The electrochemical reactions inside the porous electrodes of batteries and fuel cells have been described by theorists, but never measured directly. Now, a team at MIT has figured out a way to measure the fundamental charge transfer rate — finding some significant surprises.
The study found that the Butler-Volmer (BV) equation, usually used to describe reaction rates in electrodes, is inaccurate, especially at higher voltage levels. Instead, a different approach, called Marcus-Hush-Chidsey charge-transfer theory, provides more realistic results — revealing that the limiting step of these reactions is not what had been thought.
The new findings could help engineers design better electrodes to improve batteries’ rates of charging and discharging, and provide a better understanding of other electrochemical processes, such as how to control corrosion. The work is described this week in the journalNature Communications by MIT postdoc Peng Bai and professor of chemical engineering and mathematics Martin Bazant.
Previous work was based on the assumption that the performance of electrodes made of lithium iron phosphate — widely used in lithium-ion batteries — was limited primarily by how fast lithium ions would diffuse into the solid electrode from the liquid electrolyte. But the new analysis shows that the critical interface is actually between two solid materials: the electrode itself, and a carbon coating used to improve its performance.

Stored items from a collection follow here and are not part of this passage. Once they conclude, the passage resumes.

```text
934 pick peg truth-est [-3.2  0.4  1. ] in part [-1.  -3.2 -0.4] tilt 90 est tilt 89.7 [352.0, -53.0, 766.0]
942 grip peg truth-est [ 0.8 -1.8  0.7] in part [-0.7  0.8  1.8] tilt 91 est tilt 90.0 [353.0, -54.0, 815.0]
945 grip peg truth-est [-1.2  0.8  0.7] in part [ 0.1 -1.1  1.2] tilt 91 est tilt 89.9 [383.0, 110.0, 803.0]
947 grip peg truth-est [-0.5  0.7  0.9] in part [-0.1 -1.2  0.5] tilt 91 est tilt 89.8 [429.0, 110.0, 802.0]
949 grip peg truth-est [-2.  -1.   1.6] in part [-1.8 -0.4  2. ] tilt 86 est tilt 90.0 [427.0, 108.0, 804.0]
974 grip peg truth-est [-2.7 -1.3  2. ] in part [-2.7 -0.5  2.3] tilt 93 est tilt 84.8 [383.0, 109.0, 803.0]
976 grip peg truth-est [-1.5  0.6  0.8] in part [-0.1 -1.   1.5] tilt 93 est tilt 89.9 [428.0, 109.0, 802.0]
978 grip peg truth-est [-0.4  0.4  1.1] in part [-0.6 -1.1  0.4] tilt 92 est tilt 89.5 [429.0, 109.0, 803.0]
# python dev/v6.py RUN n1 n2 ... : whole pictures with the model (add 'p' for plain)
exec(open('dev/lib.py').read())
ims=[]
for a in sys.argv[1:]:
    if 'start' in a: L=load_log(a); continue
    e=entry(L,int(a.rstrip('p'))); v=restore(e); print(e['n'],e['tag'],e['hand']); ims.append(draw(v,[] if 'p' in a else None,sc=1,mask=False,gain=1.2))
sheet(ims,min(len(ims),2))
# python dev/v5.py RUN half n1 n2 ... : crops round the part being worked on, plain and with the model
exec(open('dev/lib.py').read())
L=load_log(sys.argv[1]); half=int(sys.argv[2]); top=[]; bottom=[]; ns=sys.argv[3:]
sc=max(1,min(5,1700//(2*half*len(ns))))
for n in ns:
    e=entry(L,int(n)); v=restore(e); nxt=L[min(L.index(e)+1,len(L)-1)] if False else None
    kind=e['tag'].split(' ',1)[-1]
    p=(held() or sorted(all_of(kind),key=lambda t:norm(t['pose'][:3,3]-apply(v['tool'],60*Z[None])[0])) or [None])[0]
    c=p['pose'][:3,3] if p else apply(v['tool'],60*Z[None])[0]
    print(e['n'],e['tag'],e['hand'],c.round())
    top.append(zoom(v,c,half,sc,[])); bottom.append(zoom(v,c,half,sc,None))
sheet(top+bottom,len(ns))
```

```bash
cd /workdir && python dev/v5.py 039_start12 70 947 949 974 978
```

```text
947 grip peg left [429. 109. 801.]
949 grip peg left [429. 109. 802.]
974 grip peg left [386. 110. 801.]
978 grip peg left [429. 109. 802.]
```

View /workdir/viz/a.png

Limited by electron transfer
Bai and Bazant’s analysis shows that both transport steps in solid and liquid — ion migration in the electrolyte, and diffusion of “quasiparticles” called polarons — are very fast, and therefore do not limit battery performance. “We show it’s actually electrons, not the ions, transferring at the solid-solid interface,” Bai says, that determine the rate.
Bazant says researchers had not suspected, despite extensive research on lithium iron phosphate, that the material’s electrochemical reactions might be limited by electron transfer between two solids. “That’s a completely new picture for this material; it’s not something that has even been mentioned before,” he says.
While coating the electrode surface with a thin layer of carbon or graphene had been shown to improve performance, there was no microscopic and quantitative understanding of why this made a difference, Bazant says. The new findings will help explain a number of apparently conflicting results in the scientific literature, he says.
Unexpectedly low reaction rates
For example, the classical equations used to predict the performance of such materials have indicated that the logarithm of the reaction rate should vary linearly as voltage is increased — but experiments have shown a nonlinear response, with the uptake of lithium flattening out at high voltage. The discrepancies have been significant, Bazant says: “We find the reaction rate is much lower than what is predicted.”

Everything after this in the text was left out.